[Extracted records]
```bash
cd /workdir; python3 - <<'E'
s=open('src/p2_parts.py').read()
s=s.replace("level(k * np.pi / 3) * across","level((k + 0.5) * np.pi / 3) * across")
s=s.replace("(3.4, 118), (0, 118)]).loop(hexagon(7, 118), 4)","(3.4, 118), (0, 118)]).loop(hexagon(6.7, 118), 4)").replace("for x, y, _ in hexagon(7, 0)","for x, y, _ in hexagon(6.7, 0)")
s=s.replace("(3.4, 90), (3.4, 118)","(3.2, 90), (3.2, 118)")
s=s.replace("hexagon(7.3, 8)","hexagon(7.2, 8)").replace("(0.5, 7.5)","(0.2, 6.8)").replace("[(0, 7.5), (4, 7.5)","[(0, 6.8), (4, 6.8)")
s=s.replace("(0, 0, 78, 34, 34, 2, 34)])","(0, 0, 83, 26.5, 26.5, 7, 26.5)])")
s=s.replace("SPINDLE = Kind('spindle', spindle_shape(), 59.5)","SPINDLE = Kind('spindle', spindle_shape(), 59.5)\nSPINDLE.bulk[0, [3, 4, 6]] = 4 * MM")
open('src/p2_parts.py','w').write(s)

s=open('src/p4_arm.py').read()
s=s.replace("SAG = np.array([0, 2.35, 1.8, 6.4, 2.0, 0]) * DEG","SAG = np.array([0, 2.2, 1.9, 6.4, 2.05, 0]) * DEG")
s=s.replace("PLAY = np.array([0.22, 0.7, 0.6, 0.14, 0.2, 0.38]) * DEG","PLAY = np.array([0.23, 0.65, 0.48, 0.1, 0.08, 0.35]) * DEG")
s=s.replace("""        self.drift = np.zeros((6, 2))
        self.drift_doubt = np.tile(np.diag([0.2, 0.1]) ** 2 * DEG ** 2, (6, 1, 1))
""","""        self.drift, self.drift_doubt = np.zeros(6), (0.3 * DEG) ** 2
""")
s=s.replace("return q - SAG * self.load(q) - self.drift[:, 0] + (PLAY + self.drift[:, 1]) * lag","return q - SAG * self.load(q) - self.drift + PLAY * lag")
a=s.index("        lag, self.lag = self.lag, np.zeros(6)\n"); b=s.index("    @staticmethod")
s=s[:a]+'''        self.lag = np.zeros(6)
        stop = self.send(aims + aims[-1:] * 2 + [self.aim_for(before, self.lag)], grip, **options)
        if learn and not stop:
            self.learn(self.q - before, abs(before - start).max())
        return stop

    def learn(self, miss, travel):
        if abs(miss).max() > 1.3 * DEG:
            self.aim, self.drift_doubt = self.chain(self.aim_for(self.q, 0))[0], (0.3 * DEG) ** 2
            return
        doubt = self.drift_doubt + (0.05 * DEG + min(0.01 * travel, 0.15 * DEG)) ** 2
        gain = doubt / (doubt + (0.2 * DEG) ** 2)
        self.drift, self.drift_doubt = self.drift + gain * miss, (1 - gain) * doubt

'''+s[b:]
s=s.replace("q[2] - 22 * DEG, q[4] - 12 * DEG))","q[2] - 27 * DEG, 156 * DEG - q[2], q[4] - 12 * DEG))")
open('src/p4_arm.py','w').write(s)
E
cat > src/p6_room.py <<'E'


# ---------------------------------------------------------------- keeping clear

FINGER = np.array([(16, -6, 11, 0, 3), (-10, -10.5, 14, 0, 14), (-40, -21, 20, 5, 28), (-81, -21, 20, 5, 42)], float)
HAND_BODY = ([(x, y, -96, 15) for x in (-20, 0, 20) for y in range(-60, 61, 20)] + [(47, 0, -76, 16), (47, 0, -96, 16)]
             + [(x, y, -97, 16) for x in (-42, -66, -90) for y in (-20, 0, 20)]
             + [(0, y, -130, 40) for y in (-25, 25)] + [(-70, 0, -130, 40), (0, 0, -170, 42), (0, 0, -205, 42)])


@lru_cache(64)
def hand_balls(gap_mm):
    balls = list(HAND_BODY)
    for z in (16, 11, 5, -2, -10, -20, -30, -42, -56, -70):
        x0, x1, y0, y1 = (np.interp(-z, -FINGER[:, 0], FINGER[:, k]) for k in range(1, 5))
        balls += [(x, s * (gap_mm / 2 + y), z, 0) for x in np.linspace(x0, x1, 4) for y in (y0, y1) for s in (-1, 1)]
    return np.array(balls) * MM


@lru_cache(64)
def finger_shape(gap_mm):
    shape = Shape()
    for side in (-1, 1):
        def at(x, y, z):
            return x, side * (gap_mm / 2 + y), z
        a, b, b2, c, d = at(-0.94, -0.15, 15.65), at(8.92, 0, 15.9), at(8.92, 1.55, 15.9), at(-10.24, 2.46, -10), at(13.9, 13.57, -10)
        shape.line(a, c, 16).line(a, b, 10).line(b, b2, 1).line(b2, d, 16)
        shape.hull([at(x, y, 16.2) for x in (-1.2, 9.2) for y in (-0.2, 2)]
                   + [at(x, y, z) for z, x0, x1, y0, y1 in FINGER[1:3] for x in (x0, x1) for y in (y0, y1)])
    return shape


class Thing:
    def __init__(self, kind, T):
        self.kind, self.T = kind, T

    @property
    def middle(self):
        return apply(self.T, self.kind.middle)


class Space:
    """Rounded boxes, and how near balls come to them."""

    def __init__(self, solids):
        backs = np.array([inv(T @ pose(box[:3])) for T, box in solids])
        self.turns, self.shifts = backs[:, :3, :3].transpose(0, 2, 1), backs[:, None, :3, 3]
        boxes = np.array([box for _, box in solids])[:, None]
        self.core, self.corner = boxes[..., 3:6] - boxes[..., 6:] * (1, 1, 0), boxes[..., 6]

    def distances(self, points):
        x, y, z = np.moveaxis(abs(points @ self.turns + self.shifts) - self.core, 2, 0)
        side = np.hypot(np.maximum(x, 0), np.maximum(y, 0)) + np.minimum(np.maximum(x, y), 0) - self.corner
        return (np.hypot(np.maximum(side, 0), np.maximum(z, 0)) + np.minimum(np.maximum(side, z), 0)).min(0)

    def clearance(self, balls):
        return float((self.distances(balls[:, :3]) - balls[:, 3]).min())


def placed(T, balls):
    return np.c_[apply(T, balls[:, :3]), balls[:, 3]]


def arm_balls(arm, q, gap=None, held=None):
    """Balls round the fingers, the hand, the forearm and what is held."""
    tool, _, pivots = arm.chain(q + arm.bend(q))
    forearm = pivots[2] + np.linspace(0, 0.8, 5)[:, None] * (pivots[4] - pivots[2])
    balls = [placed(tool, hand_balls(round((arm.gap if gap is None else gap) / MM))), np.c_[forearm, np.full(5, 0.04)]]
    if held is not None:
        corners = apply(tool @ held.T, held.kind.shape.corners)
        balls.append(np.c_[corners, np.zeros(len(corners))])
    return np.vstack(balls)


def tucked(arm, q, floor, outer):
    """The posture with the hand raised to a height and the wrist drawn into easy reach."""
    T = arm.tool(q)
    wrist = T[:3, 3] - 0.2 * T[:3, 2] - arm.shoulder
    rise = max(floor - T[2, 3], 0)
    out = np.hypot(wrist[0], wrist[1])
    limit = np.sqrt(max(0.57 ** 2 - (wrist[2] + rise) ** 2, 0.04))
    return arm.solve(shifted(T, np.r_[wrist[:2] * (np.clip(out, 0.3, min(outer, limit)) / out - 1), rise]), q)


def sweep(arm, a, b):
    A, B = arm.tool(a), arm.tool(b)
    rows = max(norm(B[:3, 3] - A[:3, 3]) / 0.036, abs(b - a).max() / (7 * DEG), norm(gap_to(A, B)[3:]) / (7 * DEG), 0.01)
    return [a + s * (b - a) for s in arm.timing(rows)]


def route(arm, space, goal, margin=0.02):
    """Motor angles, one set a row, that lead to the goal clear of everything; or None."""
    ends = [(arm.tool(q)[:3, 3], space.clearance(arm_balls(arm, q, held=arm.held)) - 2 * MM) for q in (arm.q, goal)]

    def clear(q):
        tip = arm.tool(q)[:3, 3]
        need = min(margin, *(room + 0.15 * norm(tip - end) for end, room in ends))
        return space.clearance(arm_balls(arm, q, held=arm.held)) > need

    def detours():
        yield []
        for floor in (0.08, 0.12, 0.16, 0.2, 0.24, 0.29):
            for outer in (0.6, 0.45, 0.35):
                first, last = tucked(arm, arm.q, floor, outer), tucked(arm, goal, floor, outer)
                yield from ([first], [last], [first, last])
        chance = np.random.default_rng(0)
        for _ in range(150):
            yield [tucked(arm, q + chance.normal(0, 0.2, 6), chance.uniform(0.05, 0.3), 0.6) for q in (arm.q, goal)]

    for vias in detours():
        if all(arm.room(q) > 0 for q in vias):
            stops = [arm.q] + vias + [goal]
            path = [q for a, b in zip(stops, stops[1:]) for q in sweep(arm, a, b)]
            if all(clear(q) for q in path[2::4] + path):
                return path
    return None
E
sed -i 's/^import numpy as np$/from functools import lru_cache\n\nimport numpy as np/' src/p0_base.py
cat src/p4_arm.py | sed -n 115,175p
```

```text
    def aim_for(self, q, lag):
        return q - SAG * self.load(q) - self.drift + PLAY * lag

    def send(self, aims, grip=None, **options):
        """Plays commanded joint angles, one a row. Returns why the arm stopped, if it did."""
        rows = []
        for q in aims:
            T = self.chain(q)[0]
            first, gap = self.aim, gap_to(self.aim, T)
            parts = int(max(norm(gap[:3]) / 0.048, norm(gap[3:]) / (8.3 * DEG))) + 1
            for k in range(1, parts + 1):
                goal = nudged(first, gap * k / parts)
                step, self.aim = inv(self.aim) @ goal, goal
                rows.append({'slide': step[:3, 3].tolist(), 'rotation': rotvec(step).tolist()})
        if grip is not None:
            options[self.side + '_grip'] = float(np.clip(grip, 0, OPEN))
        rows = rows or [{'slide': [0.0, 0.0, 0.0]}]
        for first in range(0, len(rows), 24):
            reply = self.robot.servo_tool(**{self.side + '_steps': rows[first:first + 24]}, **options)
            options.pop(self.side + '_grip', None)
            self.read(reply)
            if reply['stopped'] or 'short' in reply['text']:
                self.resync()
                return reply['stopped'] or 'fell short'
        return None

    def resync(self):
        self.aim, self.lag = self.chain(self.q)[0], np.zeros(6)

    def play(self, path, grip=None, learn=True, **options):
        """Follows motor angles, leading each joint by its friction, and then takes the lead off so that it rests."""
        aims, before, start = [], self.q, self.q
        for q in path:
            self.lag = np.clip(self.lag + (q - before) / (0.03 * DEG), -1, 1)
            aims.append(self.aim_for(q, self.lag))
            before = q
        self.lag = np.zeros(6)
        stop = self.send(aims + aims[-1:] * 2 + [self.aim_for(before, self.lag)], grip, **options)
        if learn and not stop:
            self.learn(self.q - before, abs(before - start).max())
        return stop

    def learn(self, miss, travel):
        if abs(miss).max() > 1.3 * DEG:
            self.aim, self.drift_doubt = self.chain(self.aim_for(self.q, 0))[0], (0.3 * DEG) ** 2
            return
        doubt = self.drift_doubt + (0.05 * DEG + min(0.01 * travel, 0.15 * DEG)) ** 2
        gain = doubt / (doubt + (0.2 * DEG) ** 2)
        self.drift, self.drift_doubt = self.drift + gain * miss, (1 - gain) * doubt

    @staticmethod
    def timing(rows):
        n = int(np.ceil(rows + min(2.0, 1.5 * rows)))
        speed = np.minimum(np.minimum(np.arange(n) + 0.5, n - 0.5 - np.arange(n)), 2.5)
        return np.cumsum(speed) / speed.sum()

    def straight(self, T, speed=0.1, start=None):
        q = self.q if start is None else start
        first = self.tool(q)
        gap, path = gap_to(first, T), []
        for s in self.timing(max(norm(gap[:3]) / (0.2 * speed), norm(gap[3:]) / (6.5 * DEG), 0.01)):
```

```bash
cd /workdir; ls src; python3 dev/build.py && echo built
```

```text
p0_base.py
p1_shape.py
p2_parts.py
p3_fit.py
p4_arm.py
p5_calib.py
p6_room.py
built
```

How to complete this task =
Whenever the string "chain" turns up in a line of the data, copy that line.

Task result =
            self.aim, self.drift_doubt = self.chain(self.aim_for(self.q, 0))[0], (0.3 * DEG) ** 2
    tool, _, pivots = arm.chain(q + arm.bend(q))
            T = self.chain(q)[0]
        self.aim, self.lag = self.chain(self.q)[0], np.zeros(6)
            self.aim, self.drift_doubt = self.chain(self.aim_for(self.q, 0))[0], (0.3 * DEG) ** 2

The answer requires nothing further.